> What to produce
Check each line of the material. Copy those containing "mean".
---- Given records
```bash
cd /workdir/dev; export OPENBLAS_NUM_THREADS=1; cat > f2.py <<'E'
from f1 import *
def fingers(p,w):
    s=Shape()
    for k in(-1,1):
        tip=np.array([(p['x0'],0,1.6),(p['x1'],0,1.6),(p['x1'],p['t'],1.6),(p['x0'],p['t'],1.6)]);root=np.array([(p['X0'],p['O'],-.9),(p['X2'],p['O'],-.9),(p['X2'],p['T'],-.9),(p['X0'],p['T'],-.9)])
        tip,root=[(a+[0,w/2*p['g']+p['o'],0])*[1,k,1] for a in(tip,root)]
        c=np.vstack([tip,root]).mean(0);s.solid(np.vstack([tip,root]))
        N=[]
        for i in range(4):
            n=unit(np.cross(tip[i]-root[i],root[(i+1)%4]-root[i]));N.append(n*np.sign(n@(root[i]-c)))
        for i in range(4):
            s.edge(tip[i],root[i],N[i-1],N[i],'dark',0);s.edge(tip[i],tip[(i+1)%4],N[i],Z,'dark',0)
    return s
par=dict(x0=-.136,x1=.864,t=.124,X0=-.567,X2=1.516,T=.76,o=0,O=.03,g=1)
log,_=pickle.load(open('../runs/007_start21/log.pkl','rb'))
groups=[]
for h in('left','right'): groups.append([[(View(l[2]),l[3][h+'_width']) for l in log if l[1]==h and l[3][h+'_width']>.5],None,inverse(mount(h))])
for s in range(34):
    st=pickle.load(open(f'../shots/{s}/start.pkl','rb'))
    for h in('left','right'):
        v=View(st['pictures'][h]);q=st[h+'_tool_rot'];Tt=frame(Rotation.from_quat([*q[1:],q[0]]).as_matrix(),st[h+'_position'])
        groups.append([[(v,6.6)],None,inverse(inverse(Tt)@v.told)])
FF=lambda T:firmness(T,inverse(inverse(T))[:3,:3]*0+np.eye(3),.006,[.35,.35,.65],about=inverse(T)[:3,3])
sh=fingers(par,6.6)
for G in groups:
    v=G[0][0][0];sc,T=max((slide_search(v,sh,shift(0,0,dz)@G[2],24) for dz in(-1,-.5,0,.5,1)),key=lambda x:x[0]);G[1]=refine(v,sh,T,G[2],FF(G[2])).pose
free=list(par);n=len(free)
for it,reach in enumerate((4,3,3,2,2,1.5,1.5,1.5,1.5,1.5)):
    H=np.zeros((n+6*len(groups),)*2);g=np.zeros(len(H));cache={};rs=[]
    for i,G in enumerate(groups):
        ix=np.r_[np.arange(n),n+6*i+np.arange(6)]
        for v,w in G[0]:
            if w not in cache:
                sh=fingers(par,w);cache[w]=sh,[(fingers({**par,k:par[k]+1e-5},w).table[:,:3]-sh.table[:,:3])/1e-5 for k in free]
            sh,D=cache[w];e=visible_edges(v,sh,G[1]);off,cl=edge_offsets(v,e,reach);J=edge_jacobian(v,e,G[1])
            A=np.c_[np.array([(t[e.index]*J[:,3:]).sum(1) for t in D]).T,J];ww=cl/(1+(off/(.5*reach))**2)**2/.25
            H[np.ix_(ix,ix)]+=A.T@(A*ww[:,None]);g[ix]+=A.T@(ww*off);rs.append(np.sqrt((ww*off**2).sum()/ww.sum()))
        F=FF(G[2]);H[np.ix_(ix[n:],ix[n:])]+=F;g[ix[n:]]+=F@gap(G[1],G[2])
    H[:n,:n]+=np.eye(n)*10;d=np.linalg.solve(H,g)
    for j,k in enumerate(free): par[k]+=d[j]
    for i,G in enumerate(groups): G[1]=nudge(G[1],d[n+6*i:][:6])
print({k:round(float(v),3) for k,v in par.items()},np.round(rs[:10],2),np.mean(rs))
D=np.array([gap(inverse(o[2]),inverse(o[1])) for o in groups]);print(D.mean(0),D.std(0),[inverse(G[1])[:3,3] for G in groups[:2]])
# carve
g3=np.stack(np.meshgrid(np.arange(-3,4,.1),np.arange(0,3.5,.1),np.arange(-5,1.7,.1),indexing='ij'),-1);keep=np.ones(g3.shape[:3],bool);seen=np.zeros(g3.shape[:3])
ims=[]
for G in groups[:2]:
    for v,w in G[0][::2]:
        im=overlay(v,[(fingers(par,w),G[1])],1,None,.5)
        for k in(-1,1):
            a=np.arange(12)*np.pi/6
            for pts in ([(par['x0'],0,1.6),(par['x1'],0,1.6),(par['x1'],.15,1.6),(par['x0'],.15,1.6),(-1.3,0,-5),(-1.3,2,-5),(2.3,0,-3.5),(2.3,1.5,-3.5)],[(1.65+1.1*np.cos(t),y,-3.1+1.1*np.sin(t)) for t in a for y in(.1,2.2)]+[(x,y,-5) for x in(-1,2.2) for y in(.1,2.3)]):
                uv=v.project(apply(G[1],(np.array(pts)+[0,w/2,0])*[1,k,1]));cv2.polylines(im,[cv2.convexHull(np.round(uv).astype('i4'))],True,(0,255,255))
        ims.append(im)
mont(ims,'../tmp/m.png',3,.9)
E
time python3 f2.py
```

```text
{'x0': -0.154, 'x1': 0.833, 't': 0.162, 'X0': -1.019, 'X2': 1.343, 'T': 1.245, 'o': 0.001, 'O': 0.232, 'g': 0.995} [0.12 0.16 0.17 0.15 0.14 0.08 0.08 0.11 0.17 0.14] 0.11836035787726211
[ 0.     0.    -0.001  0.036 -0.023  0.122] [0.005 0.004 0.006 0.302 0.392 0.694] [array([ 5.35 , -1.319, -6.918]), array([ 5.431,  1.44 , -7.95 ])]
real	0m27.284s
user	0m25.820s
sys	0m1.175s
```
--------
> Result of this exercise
        c=np.vstack([tip,root]).mean(0);s.solid(np.vstack([tip,root]))
print({k:round(float(v),3) for k,v in par.items()},np.round(rs[:10],2),np.mean(rs))
D=np.array([gap(inverse(o[2]),inverse(o[1])) for o in groups]);print(D.mean(0),D.std(0),[inverse(G[1])[:3,3] for G in groups[:2]])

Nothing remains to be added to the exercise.